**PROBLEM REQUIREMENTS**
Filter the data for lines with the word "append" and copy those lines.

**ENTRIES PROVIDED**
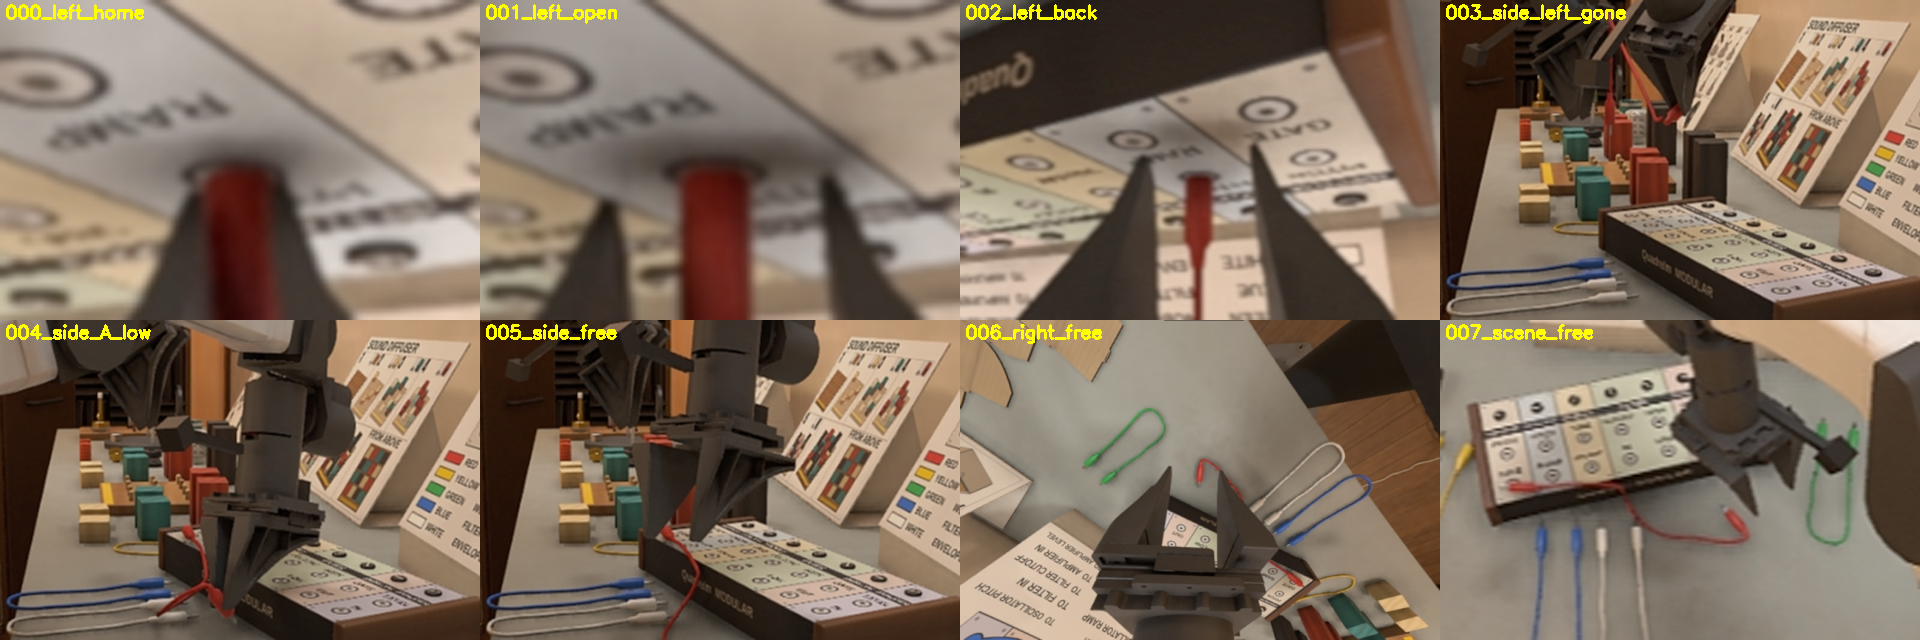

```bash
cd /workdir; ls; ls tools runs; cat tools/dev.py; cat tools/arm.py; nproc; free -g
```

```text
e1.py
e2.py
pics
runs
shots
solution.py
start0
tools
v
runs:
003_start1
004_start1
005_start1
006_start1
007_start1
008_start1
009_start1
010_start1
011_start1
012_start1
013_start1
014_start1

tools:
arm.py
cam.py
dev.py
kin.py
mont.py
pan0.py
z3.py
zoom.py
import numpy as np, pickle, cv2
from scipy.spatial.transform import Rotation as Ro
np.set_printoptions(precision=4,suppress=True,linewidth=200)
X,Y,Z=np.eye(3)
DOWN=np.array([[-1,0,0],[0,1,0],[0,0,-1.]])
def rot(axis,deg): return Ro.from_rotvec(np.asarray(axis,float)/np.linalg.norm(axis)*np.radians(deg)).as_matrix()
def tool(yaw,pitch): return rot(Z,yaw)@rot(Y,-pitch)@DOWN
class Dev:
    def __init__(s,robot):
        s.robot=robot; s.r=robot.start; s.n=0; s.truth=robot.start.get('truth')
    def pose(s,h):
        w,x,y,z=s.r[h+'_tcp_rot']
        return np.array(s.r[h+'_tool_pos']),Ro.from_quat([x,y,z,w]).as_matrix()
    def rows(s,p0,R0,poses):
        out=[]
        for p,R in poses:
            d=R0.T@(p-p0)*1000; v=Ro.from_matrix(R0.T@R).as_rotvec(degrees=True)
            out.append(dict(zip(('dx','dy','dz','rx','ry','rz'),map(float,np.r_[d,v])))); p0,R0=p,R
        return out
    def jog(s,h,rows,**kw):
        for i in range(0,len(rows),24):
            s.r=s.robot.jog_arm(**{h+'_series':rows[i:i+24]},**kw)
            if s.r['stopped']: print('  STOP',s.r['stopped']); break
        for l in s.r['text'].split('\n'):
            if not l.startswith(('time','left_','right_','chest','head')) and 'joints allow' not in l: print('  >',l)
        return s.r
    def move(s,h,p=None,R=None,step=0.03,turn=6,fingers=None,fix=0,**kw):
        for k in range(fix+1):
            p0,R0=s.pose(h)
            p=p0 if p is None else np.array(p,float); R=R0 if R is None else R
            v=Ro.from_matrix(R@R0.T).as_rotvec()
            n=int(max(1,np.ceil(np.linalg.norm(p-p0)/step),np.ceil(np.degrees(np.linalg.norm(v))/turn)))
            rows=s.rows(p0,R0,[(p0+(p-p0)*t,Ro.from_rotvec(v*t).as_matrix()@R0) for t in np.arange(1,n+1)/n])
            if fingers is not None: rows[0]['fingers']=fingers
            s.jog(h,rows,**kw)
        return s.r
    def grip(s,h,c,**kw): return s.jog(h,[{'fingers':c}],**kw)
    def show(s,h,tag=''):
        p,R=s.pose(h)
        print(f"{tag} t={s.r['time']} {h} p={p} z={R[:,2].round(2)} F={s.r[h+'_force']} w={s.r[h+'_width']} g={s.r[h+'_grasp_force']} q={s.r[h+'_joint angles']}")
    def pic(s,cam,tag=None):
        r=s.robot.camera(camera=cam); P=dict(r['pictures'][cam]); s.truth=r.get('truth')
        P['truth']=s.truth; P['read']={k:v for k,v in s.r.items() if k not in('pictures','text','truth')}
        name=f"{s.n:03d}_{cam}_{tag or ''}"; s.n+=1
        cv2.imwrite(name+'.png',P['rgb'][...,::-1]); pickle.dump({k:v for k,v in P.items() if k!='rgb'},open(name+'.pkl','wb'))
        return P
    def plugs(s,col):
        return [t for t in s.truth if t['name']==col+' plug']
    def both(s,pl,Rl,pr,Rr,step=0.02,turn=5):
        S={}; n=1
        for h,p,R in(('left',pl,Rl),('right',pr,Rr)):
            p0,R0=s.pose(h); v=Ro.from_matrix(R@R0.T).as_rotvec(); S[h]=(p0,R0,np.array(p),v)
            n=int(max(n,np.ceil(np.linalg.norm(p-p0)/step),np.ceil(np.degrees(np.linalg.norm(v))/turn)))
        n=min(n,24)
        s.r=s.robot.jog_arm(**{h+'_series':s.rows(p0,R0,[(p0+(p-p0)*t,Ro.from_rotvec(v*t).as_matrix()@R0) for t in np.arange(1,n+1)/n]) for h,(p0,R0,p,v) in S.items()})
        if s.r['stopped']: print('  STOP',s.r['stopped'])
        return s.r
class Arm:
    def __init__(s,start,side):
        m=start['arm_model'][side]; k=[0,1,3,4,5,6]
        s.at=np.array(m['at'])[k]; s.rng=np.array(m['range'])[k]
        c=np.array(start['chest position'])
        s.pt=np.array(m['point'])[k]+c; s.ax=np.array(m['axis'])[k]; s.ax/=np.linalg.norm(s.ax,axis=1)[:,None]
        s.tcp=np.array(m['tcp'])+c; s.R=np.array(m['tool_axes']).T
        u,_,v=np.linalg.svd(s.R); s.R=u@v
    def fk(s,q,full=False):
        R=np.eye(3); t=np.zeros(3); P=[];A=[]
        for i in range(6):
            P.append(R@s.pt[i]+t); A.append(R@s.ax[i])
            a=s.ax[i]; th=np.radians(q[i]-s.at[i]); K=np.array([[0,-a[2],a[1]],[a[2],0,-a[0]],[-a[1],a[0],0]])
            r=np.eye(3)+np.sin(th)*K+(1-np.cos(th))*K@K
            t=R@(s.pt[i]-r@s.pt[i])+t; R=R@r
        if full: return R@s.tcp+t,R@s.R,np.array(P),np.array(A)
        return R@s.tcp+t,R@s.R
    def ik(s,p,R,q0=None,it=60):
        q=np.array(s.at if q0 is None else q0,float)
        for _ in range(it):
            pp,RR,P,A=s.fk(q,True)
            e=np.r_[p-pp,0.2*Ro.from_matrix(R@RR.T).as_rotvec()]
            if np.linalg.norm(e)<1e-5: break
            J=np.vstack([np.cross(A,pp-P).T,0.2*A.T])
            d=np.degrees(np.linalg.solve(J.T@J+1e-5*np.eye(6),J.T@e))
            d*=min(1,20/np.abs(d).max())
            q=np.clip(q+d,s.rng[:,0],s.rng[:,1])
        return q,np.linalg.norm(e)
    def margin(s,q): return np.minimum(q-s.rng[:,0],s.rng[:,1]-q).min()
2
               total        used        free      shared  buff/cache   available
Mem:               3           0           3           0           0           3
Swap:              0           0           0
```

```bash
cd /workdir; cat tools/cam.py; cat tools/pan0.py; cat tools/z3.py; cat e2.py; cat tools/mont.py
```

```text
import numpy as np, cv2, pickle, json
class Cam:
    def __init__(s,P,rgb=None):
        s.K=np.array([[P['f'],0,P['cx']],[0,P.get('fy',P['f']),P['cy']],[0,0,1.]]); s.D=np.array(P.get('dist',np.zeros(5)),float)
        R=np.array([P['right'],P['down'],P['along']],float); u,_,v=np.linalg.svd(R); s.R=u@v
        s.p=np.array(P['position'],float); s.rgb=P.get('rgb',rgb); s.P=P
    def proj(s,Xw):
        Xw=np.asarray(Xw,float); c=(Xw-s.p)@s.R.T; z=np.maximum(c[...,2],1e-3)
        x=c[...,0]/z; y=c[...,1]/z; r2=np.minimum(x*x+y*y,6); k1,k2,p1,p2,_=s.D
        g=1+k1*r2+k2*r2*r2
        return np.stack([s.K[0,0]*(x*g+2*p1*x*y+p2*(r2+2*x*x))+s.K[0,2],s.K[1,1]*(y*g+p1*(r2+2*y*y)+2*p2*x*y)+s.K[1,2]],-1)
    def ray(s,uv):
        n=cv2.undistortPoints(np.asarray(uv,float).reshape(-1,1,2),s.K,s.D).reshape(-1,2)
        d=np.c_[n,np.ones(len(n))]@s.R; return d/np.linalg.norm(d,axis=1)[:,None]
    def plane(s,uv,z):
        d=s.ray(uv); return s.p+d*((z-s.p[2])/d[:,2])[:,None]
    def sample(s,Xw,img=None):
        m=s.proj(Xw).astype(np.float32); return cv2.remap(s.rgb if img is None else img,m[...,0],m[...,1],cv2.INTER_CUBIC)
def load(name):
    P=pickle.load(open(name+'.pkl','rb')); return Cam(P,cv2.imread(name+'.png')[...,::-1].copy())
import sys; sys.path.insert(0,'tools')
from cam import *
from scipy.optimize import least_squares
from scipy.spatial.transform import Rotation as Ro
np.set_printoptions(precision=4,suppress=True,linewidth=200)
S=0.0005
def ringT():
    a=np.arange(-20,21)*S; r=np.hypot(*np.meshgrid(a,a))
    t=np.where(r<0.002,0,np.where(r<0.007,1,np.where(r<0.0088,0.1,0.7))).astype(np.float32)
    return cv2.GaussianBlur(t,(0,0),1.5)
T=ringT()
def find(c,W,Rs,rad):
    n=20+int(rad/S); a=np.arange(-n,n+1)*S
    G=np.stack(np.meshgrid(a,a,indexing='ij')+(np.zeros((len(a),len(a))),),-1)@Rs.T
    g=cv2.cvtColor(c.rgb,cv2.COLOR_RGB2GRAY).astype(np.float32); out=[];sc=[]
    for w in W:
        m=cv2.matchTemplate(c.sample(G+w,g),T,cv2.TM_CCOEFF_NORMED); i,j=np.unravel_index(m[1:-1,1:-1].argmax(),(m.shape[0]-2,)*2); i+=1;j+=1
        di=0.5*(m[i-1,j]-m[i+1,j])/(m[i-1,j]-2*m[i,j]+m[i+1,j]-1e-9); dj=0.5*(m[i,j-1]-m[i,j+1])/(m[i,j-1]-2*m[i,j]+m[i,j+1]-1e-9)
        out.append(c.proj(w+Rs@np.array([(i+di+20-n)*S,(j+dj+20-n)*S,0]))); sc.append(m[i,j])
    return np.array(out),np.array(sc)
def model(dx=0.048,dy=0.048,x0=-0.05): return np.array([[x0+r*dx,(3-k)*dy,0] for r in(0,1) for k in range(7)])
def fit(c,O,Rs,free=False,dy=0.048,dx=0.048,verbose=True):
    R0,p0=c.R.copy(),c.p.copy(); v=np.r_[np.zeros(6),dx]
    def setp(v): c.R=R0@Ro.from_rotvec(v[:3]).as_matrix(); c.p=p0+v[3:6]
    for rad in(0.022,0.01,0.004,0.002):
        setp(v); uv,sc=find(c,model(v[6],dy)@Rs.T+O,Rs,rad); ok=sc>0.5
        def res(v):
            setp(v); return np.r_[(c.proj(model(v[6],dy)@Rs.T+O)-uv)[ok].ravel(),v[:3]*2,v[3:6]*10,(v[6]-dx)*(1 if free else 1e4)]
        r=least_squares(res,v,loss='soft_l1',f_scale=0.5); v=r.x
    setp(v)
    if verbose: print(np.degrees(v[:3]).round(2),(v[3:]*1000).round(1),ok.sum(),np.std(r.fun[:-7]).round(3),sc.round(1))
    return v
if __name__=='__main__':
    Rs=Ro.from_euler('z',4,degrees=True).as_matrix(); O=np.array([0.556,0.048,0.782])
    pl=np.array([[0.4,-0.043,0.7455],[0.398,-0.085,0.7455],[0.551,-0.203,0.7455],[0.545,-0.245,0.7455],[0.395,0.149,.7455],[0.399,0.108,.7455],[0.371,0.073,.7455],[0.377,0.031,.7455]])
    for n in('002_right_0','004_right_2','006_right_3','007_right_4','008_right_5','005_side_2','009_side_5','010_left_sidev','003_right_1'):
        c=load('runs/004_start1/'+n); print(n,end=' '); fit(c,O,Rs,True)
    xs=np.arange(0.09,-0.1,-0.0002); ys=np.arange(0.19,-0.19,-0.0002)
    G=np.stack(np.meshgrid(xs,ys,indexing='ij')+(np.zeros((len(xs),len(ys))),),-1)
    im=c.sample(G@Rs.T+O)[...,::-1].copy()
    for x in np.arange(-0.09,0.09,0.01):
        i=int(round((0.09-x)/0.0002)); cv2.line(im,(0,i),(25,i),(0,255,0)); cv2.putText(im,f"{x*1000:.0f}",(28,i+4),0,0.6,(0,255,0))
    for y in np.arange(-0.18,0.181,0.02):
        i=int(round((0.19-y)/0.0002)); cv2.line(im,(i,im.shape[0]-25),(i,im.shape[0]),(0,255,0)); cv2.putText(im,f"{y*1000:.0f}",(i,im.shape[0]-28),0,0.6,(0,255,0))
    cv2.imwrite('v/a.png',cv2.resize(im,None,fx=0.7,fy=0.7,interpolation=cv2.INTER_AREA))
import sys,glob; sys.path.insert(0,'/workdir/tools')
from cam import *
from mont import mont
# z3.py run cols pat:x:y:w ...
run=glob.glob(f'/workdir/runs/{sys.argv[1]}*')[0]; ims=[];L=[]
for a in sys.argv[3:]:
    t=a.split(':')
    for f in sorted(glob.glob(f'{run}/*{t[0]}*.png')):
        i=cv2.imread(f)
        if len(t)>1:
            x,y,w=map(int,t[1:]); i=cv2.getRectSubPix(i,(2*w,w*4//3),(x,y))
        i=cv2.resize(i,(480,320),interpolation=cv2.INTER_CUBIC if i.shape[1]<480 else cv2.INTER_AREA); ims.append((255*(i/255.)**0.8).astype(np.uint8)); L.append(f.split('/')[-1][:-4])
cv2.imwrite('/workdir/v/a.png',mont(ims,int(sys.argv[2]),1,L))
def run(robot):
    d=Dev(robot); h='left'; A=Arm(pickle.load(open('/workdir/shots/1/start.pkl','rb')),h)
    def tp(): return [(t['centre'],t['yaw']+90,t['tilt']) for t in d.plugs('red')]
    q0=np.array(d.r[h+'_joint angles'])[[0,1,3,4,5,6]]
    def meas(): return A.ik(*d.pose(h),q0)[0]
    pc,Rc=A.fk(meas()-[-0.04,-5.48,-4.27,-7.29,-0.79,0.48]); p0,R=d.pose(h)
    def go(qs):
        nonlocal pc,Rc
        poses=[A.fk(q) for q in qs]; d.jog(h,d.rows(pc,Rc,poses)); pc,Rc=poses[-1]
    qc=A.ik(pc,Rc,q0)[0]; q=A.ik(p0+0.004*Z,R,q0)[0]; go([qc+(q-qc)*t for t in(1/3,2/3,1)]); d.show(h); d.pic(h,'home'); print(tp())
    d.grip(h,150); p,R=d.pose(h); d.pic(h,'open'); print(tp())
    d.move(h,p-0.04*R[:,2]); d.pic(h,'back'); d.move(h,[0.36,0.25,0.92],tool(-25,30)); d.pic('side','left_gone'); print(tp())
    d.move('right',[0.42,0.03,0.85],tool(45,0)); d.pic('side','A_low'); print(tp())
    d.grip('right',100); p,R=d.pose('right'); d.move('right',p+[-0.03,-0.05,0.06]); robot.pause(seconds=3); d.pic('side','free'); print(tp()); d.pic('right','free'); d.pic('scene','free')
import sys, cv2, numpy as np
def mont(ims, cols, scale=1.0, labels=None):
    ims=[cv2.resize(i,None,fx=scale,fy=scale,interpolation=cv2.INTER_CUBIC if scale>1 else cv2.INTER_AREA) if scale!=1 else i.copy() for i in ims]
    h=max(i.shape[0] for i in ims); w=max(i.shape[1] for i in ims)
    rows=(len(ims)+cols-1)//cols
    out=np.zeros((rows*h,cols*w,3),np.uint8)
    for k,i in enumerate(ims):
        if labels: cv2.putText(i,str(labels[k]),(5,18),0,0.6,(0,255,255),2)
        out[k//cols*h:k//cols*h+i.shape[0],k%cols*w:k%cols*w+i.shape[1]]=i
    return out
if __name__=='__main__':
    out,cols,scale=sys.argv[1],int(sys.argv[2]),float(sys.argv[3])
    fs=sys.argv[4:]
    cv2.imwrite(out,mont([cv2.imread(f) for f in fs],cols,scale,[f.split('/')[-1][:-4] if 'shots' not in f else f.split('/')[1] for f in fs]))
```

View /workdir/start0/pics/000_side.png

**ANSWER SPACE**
            out.append(dict(zip(('dx','dy','dz','rx','ry','rz'),map(float,np.r_[d,v])))); p0,R0=p,R
            P.append(R@s.pt[i]+t); A.append(R@s.ax[i])
        out.append(c.proj(w+Rs@np.array([(i+di+20-n)*S,(j+dj+20-n)*S,0]))); sc.append(m[i,j])
        i=cv2.resize(i,(480,320),interpolation=cv2.INTER_CUBIC if i.shape[1]<480 else cv2.INTER_AREA); ims.append((255*(i/255.)**0.8).astype(np.uint8)); L.append(f.split('/')[-1][:-4])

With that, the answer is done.